Она слушала несколько отстраненно, ибо рядом устраивался в своем кресле Колоксай, все видели, что отныне он здесь князь, царь. И — единственный, кто будет отдавать приказы, повелевать и править.
— Семьям осиротевших помочь, — наконец проговорила она. — Скотом, рабочими руками.
Воевода сказал осторожно:
— Да только как узнать, кто там осиротел...
— Как это?
— Похоже, не наши они вовсе. А были бы и на-ши, то этот неведомый зверь так их... что не только мать родная, но и волхв не узнает. Только и видно, что оба крепкие, рослые, но растерзаны раньше, чем успели вспикнуть. Иначе там бы и кровь этого чудовища...
Она смотрела удивленно:
— Откуда здесь звери? Да еще неведомые?
Воевода выглядел несчастным:
— Ты права, пресветлая... э-э... Тем более, что звериных следов не найдено. То ли сразу улетели, то ли обернулись кем, но двое мужчин забиты так, словно по ним долго били бревном. У одного рука выдернута из плеча!.. Странно, не изгрызена.
— Спугнули, — предположила она.
— Надеюсь, — сказал он, бодрясь. — Мои стражи всю ночь ходили вокруг дворца, как коты вокруг кувшина со сметаной. Все прислушивались... э-э... не стрясется ли что-то. Звезды предрекали беду.
Олег уловил несколько подозрительных взглядов. Во всем теле была смертельная усталость, ноги казались чугунными. Медленно выбравшись во двор на свежий воздух, постоял, оглушенный гамом, шумом, яркими красками. Грудь жадно вбирала утренний воздух, но в голове была тяжесть, а в груди тянущая пустота.
Его толкнули, слуги торопливо несли широкие подносы с грудами жареного мяса. Кто-то выругался, Олег тряхнул головой, в ушах непрерывный шум нарастал. Глаза слипаются, без сна уже двое суток! Да и до этого от сна обрывал жалкие клочья.
Он неслышно отступал, пока не оказался в коридоре. Отосплюсь, а там вместе с Колоксаем...
Глава 39
Колоксай обвел глазами палату. Раньше он сразу выхватывал цепким взором рослую, как ни прячь, фигуру красноголового волхва. Среди пышных одеяний он выделяется как крик в ночи, как ястреб среди воробьев, но по дурости, свойственной мудрецам, упорно носит на голом теле волчовку, уверенный, что так в ней незаметнее.
За столами шло непрерывное веселье, все ели и пили так, словно в своих землях голодают, от пестроты и ярких цветов сворачивало скулы, но серого пятнышка нигде не было.

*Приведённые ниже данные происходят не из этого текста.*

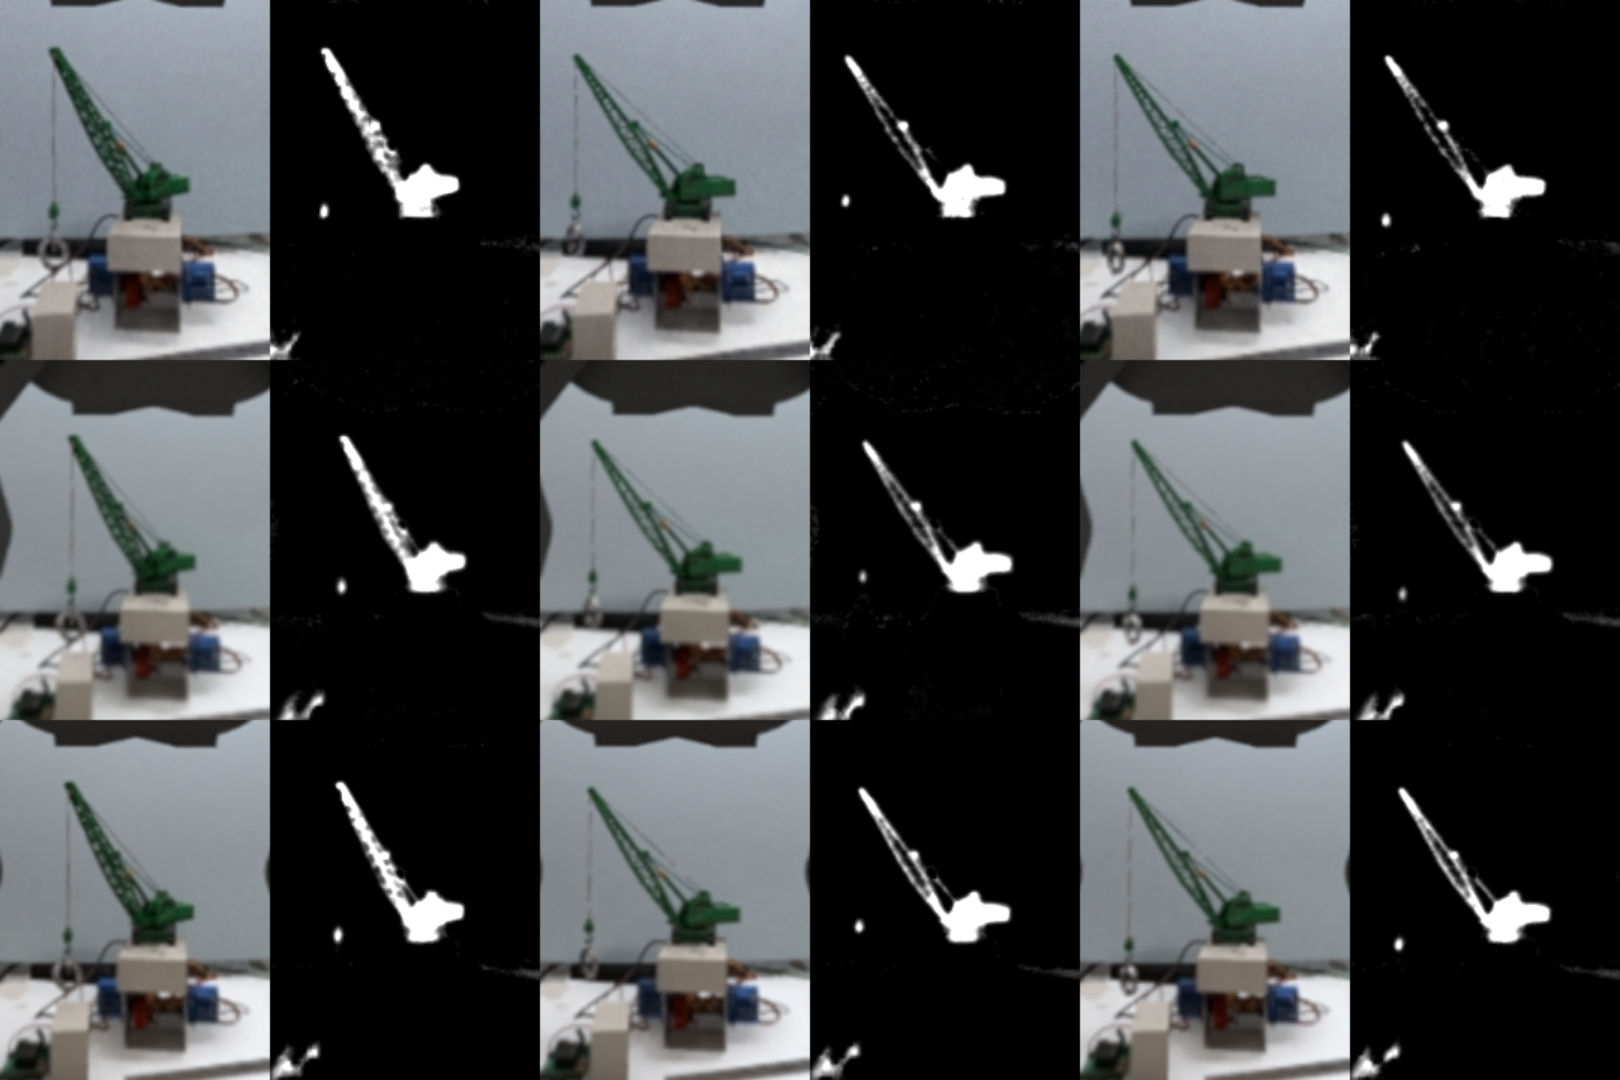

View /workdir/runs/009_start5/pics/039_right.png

Незаметный служка приблизился к царице слева, она приняла из его рук небольшой медный с прозеленью кувшин. Пахнуло тиной. Царица наполнила большой золотой кубок, с улыбкой протянула Колоксаю:
— Теперь тебе пора и, как говорят у вас в Артании, похмелиться.
Колоксай коснулся кубка, их пальцы встретились:
— Полагаешь, мое похмелье будет горьким?
Загадочная улыбка тронула ее искусанные губы:
— Чем слаще пир, тем горше похмелье.
Он принял кубок, его синие как небо глаза пронзительно заглянули в ее темные как бездны, а голос прозвучал тихо и со странной нежностью:
— Из твоих рук я приму и чашу с ядом.
Она вздрогнула, напряглась, в глазах метнулся страх и колебание, но Колоксай уже встал с кубком в руке, рослый и широкий, брызжущий весельем, белозубый, сказал сильным мужественным голосом, от которого по жилам мужчин пробежала дрожь, словно услышали призывный рев боевого рога:
— А теперь поднимем заздравные чаши!.. И сдвинем во славу тех, для которых живем, за которых отдаем жизни, за которых принимаем удары, но шрамами гордимся!
За столами мужчины медленно поднимались, одни с охоткой, бездумно, другие с натугой, уже не смея перечить этого свирепому воителю, по глазам видно, что и здесь зажмет все в железный кулак, не даст почивать на боку.
Колоксай обвел палату орлиным взором. Круглые глаза хищно всматривались в гостей, и все эти удельные князья, независимые, поспешно вздергивали кубки. Вино плескало через края, но они ловили его взгляд, улыбаться начинали уже иначе, уже как подданные, верные государю.
По всей палате от края до края прокатилась волна голосов:
— За красоту!..
— За наших женщин...
— За них, проклятых...
— Пьем до дна, как пьем...
Колоксай с победной усмешкой поднес кубок к губам, глаза его напоследок стрельнули по залу, и все поспешно припали к своим чашам. Миш внезапно ухватила его за локоть:
— Не пей!
Он вскинул брови, синие глаза с такой открытой влюбленностью смотрели ей в рот, что она ощутила желание тут же прибить этого мужествен-ного дурака, такого бесцеремонного, наглого и красивого.
— Что случилось? — удивился он.
— Ты, — прошептала она, — ты... уже вчера выпил достаточно. Тебе станет плохо...
— Не станет, — сказал он уверенно.
— ...От этого вина, — добавила она с усилием.
Его взгляд был острее кинжала, но голос прозвучал так же нежно:
— Что я буду за князь... да что вообще за мужчина, если, провозгласив тост, сам не пью?.. Да еще не за каких-то богов или царей, а за женщин?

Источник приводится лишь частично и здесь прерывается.